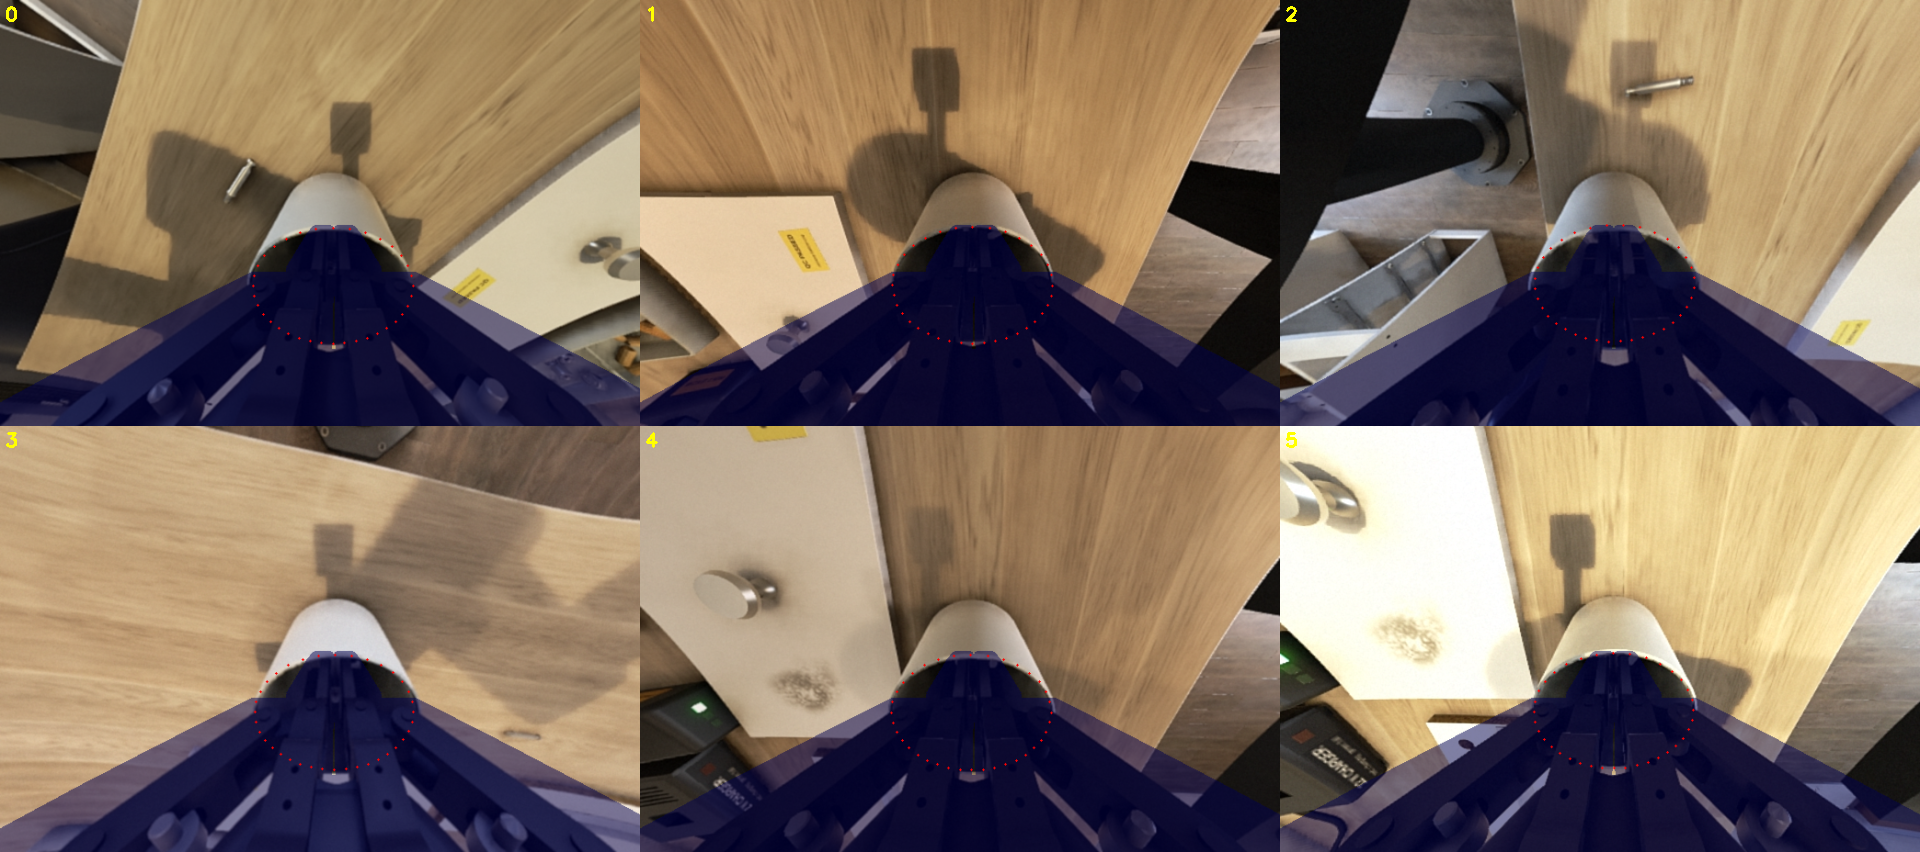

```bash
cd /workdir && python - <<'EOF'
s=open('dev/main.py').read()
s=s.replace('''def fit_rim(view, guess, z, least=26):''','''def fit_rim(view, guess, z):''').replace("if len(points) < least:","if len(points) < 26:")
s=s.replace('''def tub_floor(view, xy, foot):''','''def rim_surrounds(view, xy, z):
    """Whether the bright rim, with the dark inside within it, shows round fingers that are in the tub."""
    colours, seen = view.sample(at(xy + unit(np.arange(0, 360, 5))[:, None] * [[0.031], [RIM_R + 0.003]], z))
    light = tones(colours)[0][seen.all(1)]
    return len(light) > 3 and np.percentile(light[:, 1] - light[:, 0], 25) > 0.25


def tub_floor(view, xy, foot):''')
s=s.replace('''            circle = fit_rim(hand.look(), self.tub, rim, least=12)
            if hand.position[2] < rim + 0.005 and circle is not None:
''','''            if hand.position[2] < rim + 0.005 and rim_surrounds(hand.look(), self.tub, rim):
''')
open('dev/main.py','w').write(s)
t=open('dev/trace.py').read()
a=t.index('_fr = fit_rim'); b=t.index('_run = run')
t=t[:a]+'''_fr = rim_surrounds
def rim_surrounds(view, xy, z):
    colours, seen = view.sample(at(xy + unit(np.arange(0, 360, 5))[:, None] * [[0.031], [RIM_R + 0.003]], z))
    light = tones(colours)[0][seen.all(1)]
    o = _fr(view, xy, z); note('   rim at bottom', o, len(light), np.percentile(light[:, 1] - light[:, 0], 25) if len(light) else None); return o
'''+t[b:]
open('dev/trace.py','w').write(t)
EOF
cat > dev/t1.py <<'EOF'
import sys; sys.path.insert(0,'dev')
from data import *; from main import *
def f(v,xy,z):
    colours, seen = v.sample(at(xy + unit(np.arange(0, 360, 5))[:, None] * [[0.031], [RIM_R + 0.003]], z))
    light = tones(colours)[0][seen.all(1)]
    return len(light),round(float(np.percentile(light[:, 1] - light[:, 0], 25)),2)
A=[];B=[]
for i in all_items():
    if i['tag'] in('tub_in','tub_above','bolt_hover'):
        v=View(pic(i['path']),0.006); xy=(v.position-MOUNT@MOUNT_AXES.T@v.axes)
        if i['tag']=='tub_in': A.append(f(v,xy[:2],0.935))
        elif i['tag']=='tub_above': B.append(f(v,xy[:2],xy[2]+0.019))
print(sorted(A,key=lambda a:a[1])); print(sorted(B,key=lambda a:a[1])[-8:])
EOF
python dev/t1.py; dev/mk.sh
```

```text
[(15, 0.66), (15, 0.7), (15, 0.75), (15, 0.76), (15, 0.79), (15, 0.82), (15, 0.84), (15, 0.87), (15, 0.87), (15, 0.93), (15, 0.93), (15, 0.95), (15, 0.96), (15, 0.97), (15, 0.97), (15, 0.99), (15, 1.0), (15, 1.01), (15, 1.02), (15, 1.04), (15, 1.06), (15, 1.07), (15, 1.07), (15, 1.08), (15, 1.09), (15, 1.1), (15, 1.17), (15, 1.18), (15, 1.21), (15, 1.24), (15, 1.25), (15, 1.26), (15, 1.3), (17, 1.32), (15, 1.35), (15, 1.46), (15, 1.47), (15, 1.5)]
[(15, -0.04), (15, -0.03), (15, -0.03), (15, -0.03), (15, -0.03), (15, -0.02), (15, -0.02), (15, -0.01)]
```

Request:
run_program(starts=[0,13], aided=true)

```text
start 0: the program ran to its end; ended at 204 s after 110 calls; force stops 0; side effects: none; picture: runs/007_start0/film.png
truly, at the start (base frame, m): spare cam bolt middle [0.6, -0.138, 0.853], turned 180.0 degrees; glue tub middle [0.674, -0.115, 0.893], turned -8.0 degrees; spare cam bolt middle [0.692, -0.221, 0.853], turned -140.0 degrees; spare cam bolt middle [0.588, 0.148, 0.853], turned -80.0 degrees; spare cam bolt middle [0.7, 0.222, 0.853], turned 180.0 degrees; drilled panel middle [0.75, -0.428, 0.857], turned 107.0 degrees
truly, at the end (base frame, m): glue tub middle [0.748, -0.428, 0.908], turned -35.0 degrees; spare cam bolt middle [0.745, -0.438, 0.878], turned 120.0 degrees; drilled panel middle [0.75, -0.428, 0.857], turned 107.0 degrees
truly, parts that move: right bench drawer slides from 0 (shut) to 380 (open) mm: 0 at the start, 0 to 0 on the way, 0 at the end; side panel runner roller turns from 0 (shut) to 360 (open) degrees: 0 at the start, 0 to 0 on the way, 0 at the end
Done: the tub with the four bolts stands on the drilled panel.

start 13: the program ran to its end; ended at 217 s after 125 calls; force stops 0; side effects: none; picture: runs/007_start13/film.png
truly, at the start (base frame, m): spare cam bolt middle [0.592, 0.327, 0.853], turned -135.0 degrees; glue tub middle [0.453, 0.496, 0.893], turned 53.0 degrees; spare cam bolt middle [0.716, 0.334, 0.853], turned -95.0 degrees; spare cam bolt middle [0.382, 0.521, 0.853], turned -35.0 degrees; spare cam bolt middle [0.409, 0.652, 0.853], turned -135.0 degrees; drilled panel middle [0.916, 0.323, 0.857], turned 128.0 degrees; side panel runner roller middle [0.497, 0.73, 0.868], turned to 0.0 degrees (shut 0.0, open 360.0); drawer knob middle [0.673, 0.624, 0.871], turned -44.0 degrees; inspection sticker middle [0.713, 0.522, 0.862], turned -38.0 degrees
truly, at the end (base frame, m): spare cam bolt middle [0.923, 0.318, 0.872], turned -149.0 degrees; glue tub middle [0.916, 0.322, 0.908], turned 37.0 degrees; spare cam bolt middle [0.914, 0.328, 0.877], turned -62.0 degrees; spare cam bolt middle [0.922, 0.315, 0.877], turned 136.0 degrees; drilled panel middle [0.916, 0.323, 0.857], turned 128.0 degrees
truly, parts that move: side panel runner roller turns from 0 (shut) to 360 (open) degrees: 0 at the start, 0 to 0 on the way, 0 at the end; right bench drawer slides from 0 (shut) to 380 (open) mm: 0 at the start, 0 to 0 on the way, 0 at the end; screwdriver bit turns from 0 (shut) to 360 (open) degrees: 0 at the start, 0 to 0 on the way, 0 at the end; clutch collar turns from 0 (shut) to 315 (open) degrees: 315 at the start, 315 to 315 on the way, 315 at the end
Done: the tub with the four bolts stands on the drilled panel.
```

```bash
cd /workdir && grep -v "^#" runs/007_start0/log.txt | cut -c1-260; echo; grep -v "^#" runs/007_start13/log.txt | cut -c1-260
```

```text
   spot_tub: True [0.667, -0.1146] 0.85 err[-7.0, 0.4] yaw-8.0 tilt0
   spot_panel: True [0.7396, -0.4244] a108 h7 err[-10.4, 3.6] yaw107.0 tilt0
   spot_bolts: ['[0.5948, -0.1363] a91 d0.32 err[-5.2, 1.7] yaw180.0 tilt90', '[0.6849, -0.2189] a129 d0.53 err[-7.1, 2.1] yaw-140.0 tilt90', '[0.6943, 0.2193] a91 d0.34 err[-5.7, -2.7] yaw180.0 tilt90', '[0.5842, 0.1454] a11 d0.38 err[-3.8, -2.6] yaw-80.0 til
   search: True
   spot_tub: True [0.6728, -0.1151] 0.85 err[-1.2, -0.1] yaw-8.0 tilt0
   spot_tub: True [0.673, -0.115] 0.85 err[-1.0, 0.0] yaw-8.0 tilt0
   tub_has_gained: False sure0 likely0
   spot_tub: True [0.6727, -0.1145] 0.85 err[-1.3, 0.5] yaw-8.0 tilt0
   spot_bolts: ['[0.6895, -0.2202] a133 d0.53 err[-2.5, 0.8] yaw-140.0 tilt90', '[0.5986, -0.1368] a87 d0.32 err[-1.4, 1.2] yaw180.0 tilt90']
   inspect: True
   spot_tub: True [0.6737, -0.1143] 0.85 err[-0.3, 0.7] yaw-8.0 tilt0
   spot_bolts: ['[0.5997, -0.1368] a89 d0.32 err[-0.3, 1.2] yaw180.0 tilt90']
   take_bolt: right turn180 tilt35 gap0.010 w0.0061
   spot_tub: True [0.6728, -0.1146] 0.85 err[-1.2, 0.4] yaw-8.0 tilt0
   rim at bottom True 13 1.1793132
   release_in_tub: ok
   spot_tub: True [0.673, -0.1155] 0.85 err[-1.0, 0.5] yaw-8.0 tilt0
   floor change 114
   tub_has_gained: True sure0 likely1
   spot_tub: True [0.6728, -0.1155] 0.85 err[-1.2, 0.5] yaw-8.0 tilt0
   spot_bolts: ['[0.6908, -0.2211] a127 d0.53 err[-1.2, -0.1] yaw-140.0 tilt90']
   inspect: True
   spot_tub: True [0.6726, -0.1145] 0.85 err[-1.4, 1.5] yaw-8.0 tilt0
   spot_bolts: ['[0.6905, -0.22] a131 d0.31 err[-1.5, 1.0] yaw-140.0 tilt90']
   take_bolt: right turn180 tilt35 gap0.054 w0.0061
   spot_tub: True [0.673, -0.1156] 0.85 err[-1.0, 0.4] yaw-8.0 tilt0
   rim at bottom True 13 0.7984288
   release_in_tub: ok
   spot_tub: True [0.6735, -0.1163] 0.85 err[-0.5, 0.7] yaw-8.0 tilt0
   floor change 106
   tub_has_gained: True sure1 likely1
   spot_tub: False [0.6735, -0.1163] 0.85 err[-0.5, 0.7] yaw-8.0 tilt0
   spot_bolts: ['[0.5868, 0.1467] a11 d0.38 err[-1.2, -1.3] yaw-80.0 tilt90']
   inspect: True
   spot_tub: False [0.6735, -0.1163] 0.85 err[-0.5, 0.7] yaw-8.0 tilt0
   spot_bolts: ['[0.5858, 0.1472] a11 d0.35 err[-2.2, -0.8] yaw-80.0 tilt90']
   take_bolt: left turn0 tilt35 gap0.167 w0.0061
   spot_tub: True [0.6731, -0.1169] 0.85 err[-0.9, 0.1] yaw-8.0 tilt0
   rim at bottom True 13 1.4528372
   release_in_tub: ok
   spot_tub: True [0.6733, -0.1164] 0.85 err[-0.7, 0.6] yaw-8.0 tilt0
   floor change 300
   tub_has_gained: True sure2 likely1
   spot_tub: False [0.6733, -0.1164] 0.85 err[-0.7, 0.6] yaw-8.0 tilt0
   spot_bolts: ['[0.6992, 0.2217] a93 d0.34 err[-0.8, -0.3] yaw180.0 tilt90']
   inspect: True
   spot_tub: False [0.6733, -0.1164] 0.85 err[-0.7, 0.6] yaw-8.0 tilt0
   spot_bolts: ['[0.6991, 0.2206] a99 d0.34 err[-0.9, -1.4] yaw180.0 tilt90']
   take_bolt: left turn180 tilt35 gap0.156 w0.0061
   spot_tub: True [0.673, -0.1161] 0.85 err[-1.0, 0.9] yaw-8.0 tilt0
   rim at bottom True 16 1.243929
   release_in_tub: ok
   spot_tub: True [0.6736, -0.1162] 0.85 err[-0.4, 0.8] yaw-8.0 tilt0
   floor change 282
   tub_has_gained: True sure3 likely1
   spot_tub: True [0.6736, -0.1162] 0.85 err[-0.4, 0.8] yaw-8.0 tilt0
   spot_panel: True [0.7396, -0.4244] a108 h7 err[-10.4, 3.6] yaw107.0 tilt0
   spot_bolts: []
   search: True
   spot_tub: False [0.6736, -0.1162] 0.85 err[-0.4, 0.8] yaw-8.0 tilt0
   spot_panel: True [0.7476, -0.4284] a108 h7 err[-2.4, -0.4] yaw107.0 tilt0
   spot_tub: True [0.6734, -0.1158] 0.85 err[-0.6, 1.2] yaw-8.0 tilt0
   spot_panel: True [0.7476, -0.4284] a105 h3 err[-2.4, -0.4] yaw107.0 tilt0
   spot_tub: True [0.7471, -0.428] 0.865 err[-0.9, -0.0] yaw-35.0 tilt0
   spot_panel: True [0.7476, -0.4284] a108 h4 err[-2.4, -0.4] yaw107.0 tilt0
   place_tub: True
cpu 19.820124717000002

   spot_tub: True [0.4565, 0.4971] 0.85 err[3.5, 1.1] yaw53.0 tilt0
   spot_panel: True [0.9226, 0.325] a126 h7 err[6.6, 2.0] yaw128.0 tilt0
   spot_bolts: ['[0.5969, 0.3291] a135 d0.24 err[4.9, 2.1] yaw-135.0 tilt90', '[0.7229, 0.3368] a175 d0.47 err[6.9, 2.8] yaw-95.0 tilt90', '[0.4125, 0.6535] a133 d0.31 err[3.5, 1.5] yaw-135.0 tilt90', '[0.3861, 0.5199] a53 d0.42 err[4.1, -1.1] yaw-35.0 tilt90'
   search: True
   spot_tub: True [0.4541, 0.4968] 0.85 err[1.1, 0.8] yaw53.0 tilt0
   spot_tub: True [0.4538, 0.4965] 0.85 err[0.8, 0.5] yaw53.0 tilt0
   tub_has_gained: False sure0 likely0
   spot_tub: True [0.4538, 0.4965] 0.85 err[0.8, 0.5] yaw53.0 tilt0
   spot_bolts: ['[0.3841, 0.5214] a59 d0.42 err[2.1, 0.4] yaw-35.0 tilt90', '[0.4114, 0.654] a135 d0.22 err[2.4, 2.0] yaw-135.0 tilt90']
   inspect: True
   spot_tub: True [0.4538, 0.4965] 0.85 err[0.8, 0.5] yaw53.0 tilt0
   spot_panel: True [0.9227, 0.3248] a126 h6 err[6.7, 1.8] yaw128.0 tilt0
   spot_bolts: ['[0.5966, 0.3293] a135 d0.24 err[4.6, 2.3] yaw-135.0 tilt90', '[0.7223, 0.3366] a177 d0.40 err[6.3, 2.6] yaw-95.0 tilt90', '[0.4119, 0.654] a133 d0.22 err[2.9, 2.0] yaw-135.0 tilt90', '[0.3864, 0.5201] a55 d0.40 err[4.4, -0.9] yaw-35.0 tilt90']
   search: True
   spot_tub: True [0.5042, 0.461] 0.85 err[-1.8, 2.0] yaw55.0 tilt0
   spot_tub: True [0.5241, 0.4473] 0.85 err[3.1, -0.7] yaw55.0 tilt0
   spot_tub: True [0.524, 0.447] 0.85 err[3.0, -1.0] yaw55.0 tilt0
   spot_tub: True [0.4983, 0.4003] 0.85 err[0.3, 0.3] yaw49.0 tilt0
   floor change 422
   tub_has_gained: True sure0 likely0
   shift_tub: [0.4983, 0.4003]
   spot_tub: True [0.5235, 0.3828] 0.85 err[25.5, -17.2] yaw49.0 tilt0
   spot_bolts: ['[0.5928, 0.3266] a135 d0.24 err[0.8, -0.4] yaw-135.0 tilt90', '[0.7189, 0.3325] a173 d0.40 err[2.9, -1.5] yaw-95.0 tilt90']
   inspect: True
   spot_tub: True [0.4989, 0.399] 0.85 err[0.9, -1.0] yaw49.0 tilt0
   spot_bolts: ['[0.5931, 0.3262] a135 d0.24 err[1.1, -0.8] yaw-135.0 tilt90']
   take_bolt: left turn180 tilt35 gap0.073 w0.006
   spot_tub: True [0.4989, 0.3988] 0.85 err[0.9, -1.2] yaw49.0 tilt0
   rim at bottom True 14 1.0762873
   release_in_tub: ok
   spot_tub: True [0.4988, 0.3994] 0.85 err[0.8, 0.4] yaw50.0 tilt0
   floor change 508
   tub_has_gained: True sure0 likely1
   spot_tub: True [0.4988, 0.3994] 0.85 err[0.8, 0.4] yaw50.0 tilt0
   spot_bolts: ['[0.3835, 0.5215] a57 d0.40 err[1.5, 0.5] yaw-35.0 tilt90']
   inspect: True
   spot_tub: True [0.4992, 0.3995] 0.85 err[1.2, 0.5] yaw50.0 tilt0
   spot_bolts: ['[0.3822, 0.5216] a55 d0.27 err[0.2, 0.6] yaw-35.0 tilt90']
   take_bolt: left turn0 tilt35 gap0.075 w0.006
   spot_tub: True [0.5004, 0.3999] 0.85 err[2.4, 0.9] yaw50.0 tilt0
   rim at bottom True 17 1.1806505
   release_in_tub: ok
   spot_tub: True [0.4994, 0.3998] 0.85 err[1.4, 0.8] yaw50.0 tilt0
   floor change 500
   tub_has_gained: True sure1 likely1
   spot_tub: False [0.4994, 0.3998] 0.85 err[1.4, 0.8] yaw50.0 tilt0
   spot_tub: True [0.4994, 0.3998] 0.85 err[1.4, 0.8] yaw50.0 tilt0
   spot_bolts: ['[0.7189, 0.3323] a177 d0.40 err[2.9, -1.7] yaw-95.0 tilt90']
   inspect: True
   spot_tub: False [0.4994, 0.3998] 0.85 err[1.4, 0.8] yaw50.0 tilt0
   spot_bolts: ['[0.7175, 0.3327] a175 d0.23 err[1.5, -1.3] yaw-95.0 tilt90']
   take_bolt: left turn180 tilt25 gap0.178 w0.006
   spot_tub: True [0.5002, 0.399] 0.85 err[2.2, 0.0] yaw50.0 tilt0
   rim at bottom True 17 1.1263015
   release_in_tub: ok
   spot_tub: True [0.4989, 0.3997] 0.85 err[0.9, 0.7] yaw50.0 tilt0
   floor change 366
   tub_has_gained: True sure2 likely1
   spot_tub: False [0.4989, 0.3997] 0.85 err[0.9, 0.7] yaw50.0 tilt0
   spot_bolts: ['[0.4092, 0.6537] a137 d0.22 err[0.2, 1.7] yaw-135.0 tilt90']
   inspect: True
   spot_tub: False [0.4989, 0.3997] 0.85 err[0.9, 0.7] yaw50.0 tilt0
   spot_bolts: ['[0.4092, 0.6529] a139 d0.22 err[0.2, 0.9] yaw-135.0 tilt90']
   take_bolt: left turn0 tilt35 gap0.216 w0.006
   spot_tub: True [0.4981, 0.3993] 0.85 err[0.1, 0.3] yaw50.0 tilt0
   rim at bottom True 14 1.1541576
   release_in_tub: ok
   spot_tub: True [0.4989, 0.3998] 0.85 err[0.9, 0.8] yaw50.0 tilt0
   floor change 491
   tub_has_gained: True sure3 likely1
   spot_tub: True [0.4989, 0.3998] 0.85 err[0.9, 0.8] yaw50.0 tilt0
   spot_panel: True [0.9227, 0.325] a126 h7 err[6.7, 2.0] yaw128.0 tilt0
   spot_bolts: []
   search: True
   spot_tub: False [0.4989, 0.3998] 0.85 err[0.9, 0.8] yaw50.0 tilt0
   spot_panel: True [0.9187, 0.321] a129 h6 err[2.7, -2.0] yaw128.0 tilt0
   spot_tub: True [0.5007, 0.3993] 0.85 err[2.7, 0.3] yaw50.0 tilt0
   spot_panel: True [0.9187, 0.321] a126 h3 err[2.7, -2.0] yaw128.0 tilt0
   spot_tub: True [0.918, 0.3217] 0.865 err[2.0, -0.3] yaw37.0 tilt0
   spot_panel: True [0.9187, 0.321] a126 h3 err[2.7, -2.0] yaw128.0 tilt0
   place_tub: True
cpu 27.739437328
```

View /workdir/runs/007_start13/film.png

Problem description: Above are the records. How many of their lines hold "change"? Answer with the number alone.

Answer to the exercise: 9